We integrate with a third party, and they requested an “is it available” endpoint to determine whether a authenticated/purchased call would succeed or fail. (thus can grey out the option to their client if not available)

Seeing all code was available in the existing class, simplest to add call there.

In your suggestion, we’d have to create another service, which internally called the existing service for the operation anyway.

6 of 1, half dozen of the other. Learning more about the intricacies of the product, helps sway methodology one way or the other

You can use the [ValidateIsAuthenticated] attribute without adding any additional services.

Although even if you have to add more than 1 authentication action attribute it would approach the char boilerplate count creating an additional service would take, which (if preferred) could also be placed aside other Services in the same file. Regardless, I personally wouldn’t factor key strokes as rationale for maintaining Services with mixed behavior/accessibility, IMO it adds unnecessary confusion and sets a up pit of failure where eventually a protected Service will be added with the wrong accessibility.

NOTE: This is just a philosophical discussion about choices made and how they effect operations and usage patterns. Ramblings based on my experiences.

I guess to me the whole issue is around the precedence of associated attributes against functionality and how it is decided the order of execution.

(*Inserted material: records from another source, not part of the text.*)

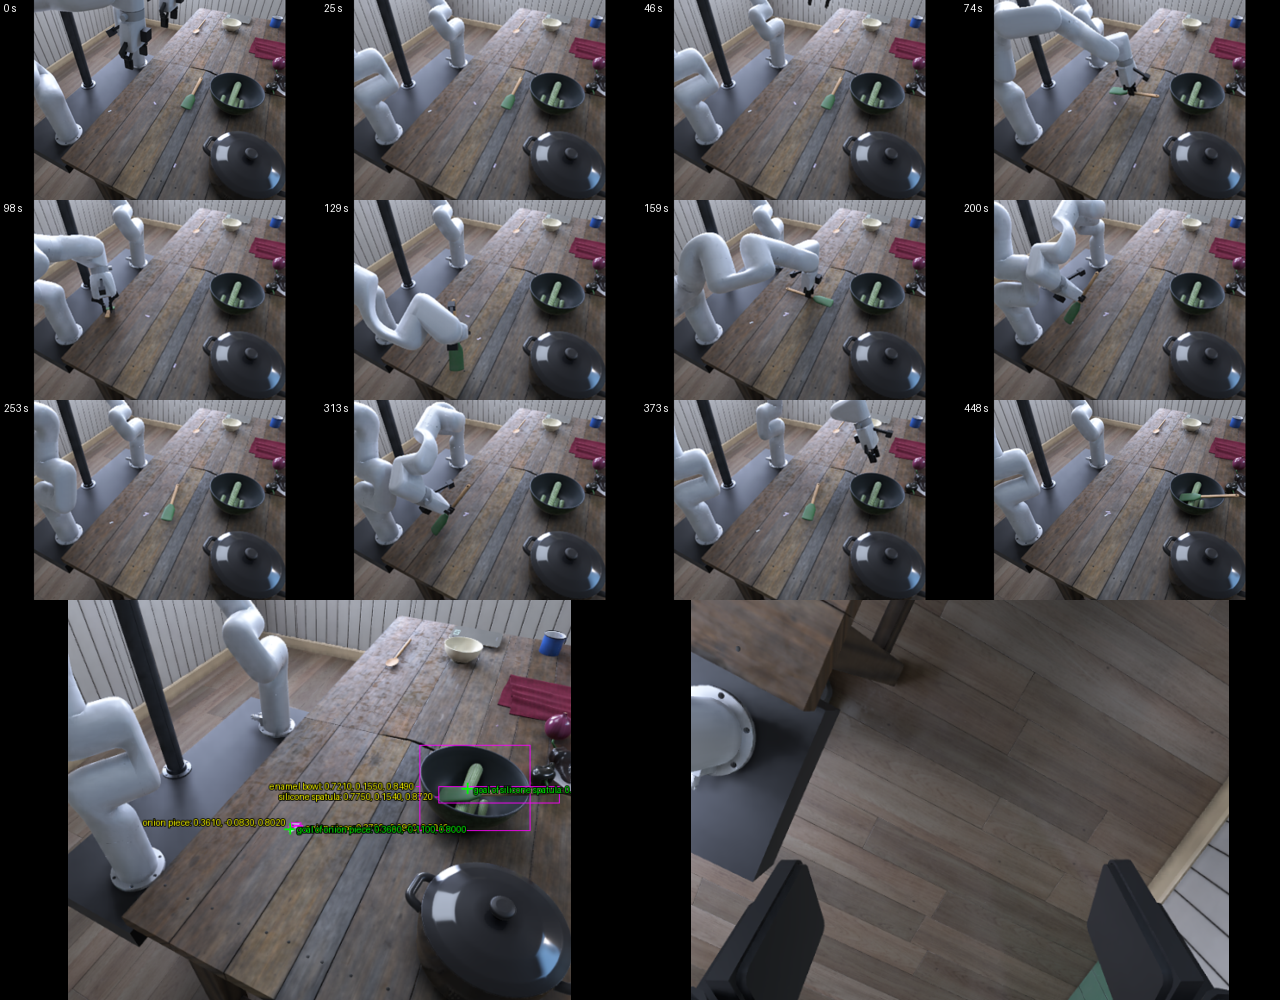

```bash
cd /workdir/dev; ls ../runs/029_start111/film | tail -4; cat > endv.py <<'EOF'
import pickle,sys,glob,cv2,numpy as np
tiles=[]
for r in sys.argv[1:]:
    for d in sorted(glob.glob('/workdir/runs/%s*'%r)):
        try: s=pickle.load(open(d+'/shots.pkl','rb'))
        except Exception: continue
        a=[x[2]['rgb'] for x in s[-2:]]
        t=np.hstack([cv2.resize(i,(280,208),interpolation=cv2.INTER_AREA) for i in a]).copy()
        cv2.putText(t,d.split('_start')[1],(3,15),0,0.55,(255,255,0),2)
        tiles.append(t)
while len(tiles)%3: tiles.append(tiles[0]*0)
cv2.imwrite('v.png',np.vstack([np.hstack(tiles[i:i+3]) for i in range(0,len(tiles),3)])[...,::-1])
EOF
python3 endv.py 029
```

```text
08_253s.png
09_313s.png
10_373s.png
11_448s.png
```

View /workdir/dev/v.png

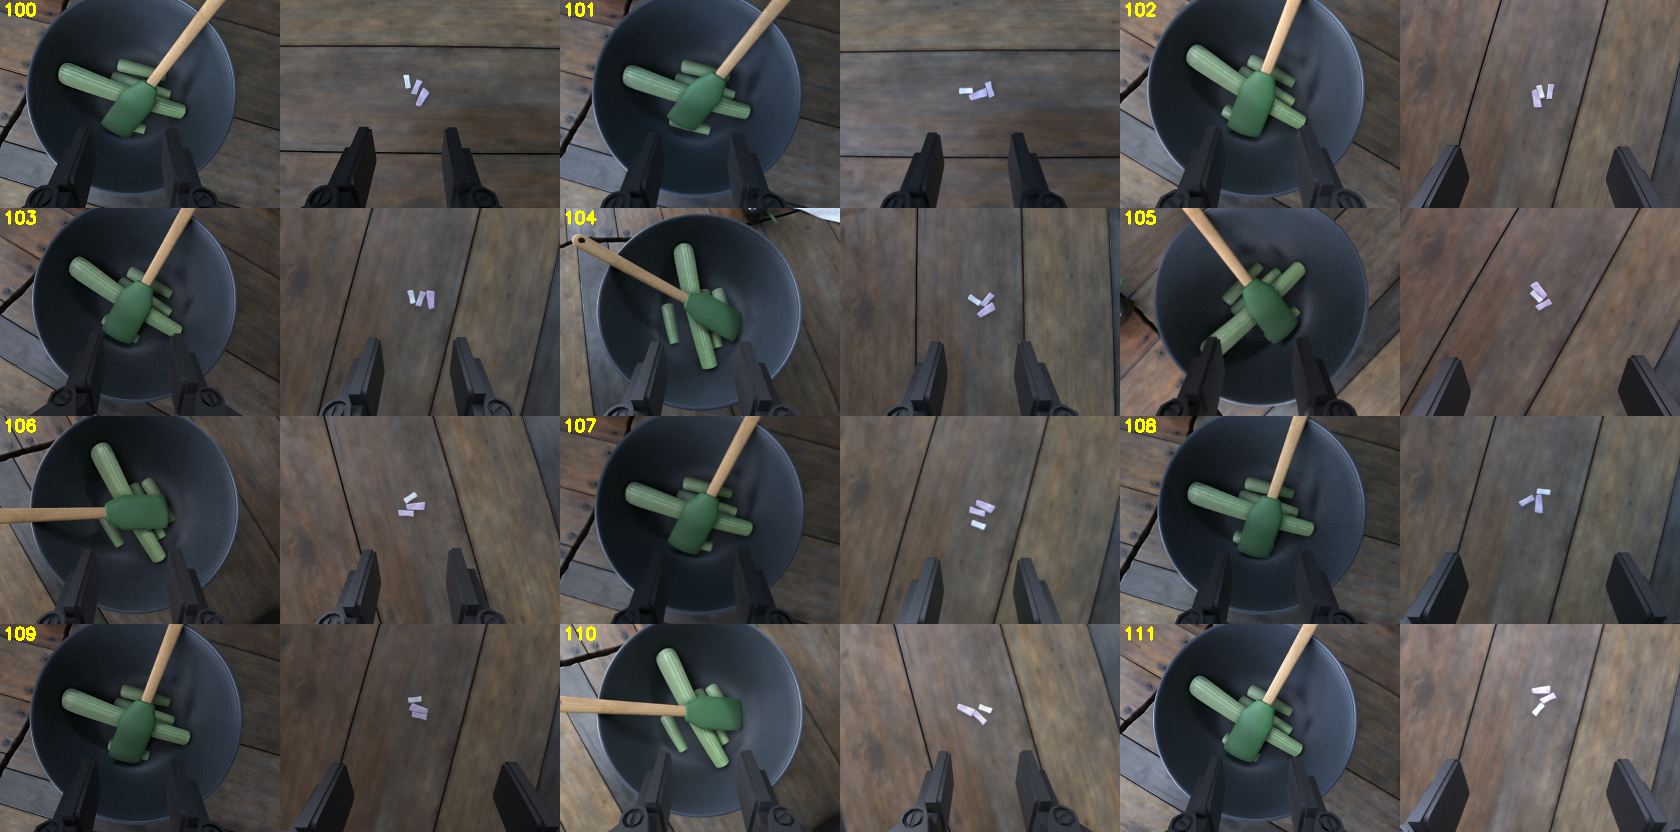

You have two orders of execution, the priority (< 0 >0 and I assume within these as well), then separately depending on which object/method the attribute decoration occurs.

And we have 3 levels (DTO, Class, Method)

Thus the options available are:

  1. collapse all levels to single set (the old flatten hierarchy) and decide all precedence by Priority
  2. Choose the level priorities, then priorities within the levels

SS implements (2), but with the level priorities hard coded, and not user configurable, whereas the priority level are user configurable.

Personally, I would have thought priority order of interpreting attribute based rules would be

  1. RequestDto
  2. chosen Method for URL
  3. class hosting said method

Thus lowest common denominator (most shared) is at class level and a catch all for default functionality.
Attribute once, covers everything, unless otherwise overridden at a method or DTO level

This would also covers inheritance situations.

Then we can override this “default” at either the method level, or RequestDto level

Thus an [IgnoreAuthentication] attribute can be easily added at Method or DTO level, to bypass a default “everything” autheticated at the class level, or vis-a-versa.

This same functionality would work in option (1) as well, we’d just have to make sure the IgnoreAuthentication is higher priority then Authentication (so it can pseudo authenticate)

I guess I’m also a little concerned, but understand all the reasons, that RequestDTO pre-filters, bindings and convertors all happen prior to authentication, and if you associate the attributes incorrectly, even request filters can occur prior to authentication.